Check your local listings for Frontline this week. This will air tonight at 10:00 pm in Tampa Bay on WEDU-Channel 3.
And, let's keep major focus on the leader of the race, our Governor Jeb Bush.
Keep up the good work, Jeb. I caught your teacher support commercial this morning on a report. YOU, GO, GUV!
I understand that neither Janet or McLawyer can afford to do tv spots yet. Believe me, I can wait.
Commie PBS going after Reno? THIS IS HUGE!
The media has looked at the polls and realized Reno cannot defeat Bush. Time to give McBride a shot.
So let's see how fair the liberal media is. They b!tched and moaned for weeks about our treatment of some of the worst Taliban and Al-Queda who were trying to destroy the U.S., but Renob's similar treatment of an 18 year old girl who worked in a day care center will get all of a ten second mention, and then they'll "Move on."

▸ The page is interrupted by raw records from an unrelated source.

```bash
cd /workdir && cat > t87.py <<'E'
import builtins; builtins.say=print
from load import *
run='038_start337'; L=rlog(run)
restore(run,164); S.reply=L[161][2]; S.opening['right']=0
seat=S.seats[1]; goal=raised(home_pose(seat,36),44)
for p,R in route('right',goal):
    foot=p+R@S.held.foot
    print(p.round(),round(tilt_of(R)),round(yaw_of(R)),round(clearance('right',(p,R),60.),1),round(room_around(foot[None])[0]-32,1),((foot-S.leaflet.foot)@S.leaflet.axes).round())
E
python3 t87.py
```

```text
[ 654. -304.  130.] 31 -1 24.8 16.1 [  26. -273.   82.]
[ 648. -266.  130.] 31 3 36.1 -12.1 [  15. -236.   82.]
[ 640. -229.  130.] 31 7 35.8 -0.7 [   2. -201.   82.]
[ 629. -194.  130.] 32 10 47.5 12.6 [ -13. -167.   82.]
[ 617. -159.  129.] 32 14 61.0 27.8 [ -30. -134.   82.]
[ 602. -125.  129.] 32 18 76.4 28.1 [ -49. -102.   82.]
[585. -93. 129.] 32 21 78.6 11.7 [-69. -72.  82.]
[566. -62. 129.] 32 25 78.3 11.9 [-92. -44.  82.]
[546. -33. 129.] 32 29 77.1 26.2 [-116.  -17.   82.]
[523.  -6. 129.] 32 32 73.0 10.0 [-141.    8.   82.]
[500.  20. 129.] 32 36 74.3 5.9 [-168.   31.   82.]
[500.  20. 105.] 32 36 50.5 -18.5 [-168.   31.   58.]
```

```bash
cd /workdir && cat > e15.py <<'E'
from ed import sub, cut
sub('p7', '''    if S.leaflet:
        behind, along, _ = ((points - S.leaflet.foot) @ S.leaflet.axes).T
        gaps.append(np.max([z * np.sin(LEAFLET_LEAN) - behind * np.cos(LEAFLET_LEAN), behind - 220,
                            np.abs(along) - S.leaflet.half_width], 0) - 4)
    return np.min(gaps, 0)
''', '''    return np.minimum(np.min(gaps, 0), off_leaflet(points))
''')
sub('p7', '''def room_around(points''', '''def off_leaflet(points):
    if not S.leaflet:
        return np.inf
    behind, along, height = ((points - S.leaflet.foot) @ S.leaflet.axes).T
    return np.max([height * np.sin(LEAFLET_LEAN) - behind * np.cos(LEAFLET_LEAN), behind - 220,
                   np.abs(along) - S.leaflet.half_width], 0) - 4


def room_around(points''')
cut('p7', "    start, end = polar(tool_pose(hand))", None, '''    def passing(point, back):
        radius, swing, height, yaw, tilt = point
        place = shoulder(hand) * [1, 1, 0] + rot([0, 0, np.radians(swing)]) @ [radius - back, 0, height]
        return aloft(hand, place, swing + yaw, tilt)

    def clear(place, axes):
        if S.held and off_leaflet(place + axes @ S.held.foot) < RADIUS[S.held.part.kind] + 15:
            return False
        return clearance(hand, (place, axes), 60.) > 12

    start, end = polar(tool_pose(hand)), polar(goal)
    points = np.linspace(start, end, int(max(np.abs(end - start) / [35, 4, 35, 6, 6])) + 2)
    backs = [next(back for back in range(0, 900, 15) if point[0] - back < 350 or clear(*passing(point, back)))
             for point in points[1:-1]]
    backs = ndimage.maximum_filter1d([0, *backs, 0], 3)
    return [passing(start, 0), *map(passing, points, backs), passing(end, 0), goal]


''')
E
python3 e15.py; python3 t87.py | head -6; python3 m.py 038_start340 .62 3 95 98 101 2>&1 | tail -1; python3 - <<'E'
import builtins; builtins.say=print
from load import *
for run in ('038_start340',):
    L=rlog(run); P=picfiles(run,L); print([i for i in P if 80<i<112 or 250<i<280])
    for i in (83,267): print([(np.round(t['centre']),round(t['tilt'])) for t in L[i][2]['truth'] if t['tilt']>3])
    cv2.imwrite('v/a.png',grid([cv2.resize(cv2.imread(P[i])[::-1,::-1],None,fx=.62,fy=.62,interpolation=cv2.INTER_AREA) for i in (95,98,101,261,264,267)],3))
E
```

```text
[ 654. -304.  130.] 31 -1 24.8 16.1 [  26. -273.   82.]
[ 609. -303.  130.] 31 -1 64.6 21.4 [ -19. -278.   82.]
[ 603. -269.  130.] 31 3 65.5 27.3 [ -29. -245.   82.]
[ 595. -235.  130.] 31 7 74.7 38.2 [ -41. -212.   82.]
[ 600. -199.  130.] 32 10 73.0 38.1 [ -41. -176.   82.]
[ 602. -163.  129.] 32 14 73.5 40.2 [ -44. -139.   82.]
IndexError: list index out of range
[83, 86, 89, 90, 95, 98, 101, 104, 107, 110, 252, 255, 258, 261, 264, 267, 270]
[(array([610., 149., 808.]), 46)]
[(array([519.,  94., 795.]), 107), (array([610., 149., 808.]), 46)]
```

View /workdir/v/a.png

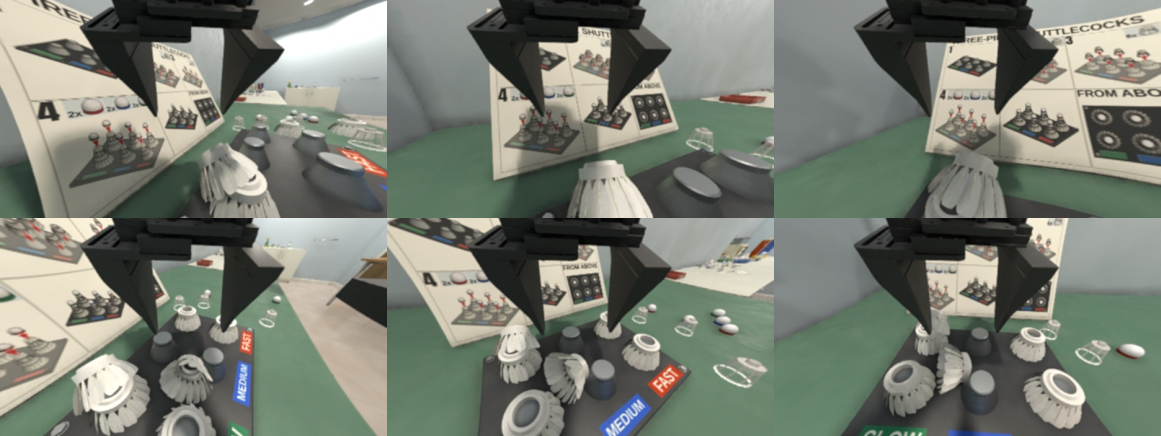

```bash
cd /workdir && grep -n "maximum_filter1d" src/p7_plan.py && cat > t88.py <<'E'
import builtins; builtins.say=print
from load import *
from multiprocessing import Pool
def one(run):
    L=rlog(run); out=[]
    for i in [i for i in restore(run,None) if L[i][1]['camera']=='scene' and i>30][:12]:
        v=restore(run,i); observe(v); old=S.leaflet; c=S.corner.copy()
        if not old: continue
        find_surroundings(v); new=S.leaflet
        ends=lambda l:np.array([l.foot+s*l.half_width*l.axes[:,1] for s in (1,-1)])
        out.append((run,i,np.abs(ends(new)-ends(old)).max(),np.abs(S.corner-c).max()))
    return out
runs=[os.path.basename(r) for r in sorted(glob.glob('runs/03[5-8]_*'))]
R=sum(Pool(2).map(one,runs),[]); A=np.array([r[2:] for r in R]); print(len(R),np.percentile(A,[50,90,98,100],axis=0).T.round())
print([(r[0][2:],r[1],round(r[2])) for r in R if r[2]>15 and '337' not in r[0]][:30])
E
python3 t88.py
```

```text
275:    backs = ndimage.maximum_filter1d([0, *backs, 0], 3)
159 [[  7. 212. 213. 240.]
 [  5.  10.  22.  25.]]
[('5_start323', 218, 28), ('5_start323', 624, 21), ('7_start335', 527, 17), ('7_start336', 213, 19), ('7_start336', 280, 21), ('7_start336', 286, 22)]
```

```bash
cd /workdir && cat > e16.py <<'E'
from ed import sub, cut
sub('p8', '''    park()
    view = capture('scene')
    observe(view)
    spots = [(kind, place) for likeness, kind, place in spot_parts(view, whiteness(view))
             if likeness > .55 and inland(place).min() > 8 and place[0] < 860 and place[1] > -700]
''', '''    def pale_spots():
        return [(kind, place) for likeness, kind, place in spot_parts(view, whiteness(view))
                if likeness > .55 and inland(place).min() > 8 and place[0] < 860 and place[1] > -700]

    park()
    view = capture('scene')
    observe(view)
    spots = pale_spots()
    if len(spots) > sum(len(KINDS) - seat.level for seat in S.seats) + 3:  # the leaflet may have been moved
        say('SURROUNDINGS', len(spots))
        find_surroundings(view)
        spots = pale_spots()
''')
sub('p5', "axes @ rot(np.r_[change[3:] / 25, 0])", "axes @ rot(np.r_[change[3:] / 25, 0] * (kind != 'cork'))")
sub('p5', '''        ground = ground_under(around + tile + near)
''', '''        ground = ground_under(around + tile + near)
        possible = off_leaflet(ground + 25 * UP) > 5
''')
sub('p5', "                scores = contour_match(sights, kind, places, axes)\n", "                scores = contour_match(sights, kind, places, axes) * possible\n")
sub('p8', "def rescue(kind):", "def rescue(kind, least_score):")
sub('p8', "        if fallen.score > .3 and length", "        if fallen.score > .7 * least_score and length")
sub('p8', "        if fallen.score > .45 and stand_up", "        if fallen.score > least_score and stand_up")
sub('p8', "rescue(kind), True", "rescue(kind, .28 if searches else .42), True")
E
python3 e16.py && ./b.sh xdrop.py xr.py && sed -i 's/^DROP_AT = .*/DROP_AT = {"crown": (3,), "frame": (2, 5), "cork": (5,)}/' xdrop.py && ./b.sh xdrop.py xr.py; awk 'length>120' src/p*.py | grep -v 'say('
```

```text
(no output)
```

There's a really nasty reporter who works for NPR (I think). Her name is Debra Roberts. I believe the Times dropped her. That was a good move. You'd recognize her work if you saw it. Her bitter, negative story on the inauguration activities needed psychoanalysis.
Some libs are completely miserable. Their idealistic world doesn't exist and it must be hard to accept that they are wrong after all.
This might be interesting to watch, even if it is PBS.
Feel free to use and distribute freely!
Actually, the Frontline show has had the best reports on Islamic terrorists, including Steve Emerson's "Jihad in America" a few years ago. Lsst week, before Jenin erupted, they had a show on Jenin shot a few weeks ago. Somehow a camera crew was given permission by Pali's to shoot what was going on there. Very informative. The place was wall-to-wall guns, vats of explosives, hate-crazed terrorists, etc. Anyone who had lit a match would have blown it sky-high. When Sharon's troops went in, anyone who had watched that show would have known they had to root out that nest of vipers.
Frontline also did a show called Hunting Bin Laden after first WTC blowup attempt and updated after 9/11. I picked up transcript at PBS and posted it here at this link. It was very informative about embassy bombings in Africa, and Binny's network of al Qaeda thugs, some of whom were US citizens.
The Prosecutors: A little sunshine on Janet Reno's pre-Clinton legacy. | ||||||
I posted my file of Reno links there, FYI. |
Translated: "I don't have to answer no steenkn' questions."
99% of the media output is tainted and slanted towards a left-wing view of the world. Simultaneously 99% of wrongdoing by any left-of-center political figure is covered over and propagandized out of existence by media coverage.
Then, every once in a while, some media story comes out which - although not slanted to the right - at least doesn't cover over wrongdoing by a left-of-center figure.
And when that happens, there's always somebody who comes out of the woodwork to ask "What happened to the "liberal media" thing?"
Hilarious.
I guess if you saw Hitler pat a Jewish kid on the head you'd think to yourself "I guess Hitler doesn't hate Jews after all", as well....
Do you honestly think that one story like this somehow means there's no media bias?